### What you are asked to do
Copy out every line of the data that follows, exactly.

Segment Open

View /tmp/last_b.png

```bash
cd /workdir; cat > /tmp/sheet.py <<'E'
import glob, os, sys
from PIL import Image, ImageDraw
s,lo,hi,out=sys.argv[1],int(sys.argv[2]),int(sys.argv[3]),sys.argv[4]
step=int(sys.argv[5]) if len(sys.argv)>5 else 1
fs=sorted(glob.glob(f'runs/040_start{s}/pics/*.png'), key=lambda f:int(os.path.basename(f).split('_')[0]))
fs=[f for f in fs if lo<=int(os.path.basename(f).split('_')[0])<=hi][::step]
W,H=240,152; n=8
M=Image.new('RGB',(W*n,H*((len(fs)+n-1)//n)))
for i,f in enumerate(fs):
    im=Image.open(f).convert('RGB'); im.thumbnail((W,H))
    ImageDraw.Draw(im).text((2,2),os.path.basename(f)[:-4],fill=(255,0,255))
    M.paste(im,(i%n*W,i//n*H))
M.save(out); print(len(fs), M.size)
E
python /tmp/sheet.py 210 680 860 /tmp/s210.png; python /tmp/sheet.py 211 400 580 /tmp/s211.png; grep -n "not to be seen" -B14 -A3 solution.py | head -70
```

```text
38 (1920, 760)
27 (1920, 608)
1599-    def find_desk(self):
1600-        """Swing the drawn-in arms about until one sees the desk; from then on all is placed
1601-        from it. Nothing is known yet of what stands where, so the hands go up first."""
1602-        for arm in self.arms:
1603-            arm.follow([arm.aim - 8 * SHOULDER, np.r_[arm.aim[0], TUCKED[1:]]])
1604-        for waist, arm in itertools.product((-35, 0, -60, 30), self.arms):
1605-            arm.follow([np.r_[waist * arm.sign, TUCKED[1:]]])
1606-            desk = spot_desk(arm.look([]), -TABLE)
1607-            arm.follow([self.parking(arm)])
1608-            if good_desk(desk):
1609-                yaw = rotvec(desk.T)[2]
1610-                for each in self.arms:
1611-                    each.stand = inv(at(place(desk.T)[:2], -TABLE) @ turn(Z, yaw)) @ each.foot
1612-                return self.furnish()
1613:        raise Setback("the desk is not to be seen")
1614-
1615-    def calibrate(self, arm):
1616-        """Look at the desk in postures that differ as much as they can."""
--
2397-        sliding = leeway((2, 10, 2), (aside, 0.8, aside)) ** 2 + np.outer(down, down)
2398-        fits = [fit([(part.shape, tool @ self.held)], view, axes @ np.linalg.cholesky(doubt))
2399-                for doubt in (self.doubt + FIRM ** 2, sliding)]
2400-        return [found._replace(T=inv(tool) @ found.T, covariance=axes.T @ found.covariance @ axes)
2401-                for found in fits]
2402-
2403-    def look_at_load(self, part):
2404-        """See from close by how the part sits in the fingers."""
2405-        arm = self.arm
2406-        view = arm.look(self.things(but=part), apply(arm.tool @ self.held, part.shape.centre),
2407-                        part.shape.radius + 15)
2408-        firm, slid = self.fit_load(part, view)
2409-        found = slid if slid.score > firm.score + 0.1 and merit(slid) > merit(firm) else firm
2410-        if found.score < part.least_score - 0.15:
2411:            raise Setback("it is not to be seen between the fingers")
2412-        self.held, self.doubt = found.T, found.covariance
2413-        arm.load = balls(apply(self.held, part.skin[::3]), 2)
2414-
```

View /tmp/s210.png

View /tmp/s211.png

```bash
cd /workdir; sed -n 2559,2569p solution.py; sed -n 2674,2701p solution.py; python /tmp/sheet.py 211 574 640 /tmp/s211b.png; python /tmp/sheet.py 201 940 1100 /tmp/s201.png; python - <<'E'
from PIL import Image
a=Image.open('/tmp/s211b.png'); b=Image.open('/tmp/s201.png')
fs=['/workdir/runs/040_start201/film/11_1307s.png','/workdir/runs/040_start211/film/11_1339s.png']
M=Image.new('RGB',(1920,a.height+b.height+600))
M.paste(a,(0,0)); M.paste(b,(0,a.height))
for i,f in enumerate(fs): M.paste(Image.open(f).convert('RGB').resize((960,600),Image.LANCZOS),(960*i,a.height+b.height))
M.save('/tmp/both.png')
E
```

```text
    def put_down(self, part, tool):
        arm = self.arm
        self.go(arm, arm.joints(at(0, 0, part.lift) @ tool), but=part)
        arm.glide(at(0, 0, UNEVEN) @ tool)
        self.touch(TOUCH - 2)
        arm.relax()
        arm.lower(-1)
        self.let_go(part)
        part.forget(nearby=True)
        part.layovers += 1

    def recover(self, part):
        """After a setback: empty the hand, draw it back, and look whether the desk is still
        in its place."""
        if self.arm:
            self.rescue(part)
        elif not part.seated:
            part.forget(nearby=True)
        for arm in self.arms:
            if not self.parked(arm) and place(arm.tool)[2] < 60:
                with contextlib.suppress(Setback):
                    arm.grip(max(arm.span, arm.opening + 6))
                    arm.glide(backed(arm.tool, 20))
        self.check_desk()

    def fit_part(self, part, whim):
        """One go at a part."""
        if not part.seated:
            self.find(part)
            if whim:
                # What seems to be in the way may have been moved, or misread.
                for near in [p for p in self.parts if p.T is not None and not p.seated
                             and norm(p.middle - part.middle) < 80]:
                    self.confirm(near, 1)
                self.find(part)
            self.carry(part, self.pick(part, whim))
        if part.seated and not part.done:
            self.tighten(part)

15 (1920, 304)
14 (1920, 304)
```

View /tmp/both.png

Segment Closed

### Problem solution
View /tmp/last_b.png

```bash
cd /workdir; cat > /tmp/sheet.py <<'E'
import glob, os, sys
from PIL import Image, ImageDraw
s,lo,hi,out=sys.argv[1],int(sys.argv[2]),int(sys.argv[3]),sys.argv[4]
step=int(sys.argv[5]) if len(sys.argv)>5 else 1
fs=sorted(glob.glob(f'runs/040_start{s}/pics/*.png'), key=lambda f:int(os.path.basename(f).split('_')[0]))
fs=[f for f in fs if lo<=int(os.path.basename(f).split('_')[0])<=hi][::step]
W,H=240,152; n=8
M=Image.new('RGB',(W*n,H*((len(fs)+n-1)//n)))
for i,f in enumerate(fs):
    im=Image.open(f).convert('RGB'); im.thumbnail((W,H))
    ImageDraw.Draw(im).text((2,2),os.path.basename(f)[:-4],fill=(255,0,255))
    M.paste(im,(i%n*W,i//n*H))
M.save(out); print(len(fs), M.size)
E
python /tmp/sheet.py 210 680 860 /tmp/s210.png; python /tmp/sheet.py 211 400 580 /tmp/s211.png; grep -n "not to be seen" -B14 -A3 solution.py | head -70
```

```text
38 (1920, 760)
27 (1920, 608)
1599-    def find_desk(self):
1600-        """Swing the drawn-in arms about until one sees the desk; from then on all is placed
1601-        from it. Nothing is known yet of what stands where, so the hands go up first."""
1602-        for arm in self.arms:
1603-            arm.follow([arm.aim - 8 * SHOULDER, np.r_[arm.aim[0], TUCKED[1:]]])
1604-        for waist, arm in itertools.product((-35, 0, -60, 30), self.arms):
1605-            arm.follow([np.r_[waist * arm.sign, TUCKED[1:]]])
1606-            desk = spot_desk(arm.look([]), -TABLE)
1607-            arm.follow([self.parking(arm)])
1608-            if good_desk(desk):
1609-                yaw = rotvec(desk.T)[2]
1610-                for each in self.arms:
1611-                    each.stand = inv(at(place(desk.T)[:2], -TABLE) @ turn(Z, yaw)) @ each.foot
1612-                return self.furnish()
1613:        raise Setback("the desk is not to be seen")
1614-
1615-    def calibrate(self, arm):
1616-        """Look at the desk in postures that differ as much as they can."""
--
2397-        sliding = leeway((2, 10, 2), (aside, 0.8, aside)) ** 2 + np.outer(down, down)
2398-        fits = [fit([(part.shape, tool @ self.held)], view, axes @ np.linalg.cholesky(doubt))
2399-                for doubt in (self.doubt + FIRM ** 2, sliding)]
2400-        return [found._replace(T=inv(tool) @ found.T, covariance=axes.T @ found.covariance @ axes)
2401-                for found in fits]
2402-
2403-    def look_at_load(self, part):
2404-        """See from close by how the part sits in the fingers."""
2405-        arm = self.arm
2406-        view = arm.look(self.things(but=part), apply(arm.tool @ self.held, part.shape.centre),
2407-                        part.shape.radius + 15)
2408-        firm, slid = self.fit_load(part, view)
2409-        found = slid if slid.score > firm.score + 0.1 and merit(slid) > merit(firm) else firm
2410-        if found.score < part.least_score - 0.15:
2411:            raise Setback("it is not to be seen between the fingers")
2412-        self.held, self.doubt = found.T, found.covariance
2413-        arm.load = balls(apply(self.held, part.skin[::3]), 2)
2414-
```

View /tmp/s210.png

View /tmp/s211.png

```bash
cd /workdir; sed -n 2559,2569p solution.py; sed -n 2674,2701p solution.py; python /tmp/sheet.py 211 574 640 /tmp/s211b.png; python /tmp/sheet.py 201 940 1100 /tmp/s201.png; python - <<'E'
from PIL import Image
a=Image.open('/tmp/s211b.png'); b=Image.open('/tmp/s201.png')
fs=['/workdir/runs/040_start201/film/11_1307s.png','/workdir/runs/040_start211/film/11_1339s.png']
M=Image.new('RGB',(1920,a.height+b.height+600))
M.paste(a,(0,0)); M.paste(b,(0,a.height))
for i,f in enumerate(fs): M.paste(Image.open(f).convert('RGB').resize((960,600),Image.LANCZOS),(960*i,a.height+b.height))
M.save('/tmp/both.png')
E
```

```text
    def put_down(self, part, tool):
        arm = self.arm
        self.go(arm, arm.joints(at(0, 0, part.lift) @ tool), but=part)
        arm.glide(at(0, 0, UNEVEN) @ tool)
        self.touch(TOUCH - 2)
        arm.relax()
        arm.lower(-1)
        self.let_go(part)
        part.forget(nearby=True)
        part.layovers += 1

    def recover(self, part):
        """After a setback: empty the hand, draw it back, and look whether the desk is still
        in its place."""
        if self.arm:
            self.rescue(part)
        elif not part.seated:
            part.forget(nearby=True)
        for arm in self.arms:
            if not self.parked(arm) and place(arm.tool)[2] < 60:
                with contextlib.suppress(Setback):
                    arm.grip(max(arm.span, arm.opening + 6))
                    arm.glide(backed(arm.tool, 20))
        self.check_desk()

    def fit_part(self, part, whim):
        """One go at a part."""
        if not part.seated:
            self.find(part)
            if whim:
                # What seems to be in the way may have been moved, or misread.
                for near in [p for p in self.parts if p.T is not None and not p.seated
                             and norm(p.middle - part.middle) < 80]:
                    self.confirm(near, 1)
                self.find(part)
            self.carry(part, self.pick(part, whim))
        if part.seated and not part.done:
            self.tighten(part)

15 (1920, 304)
14 (1920, 304)
```

View /tmp/both.png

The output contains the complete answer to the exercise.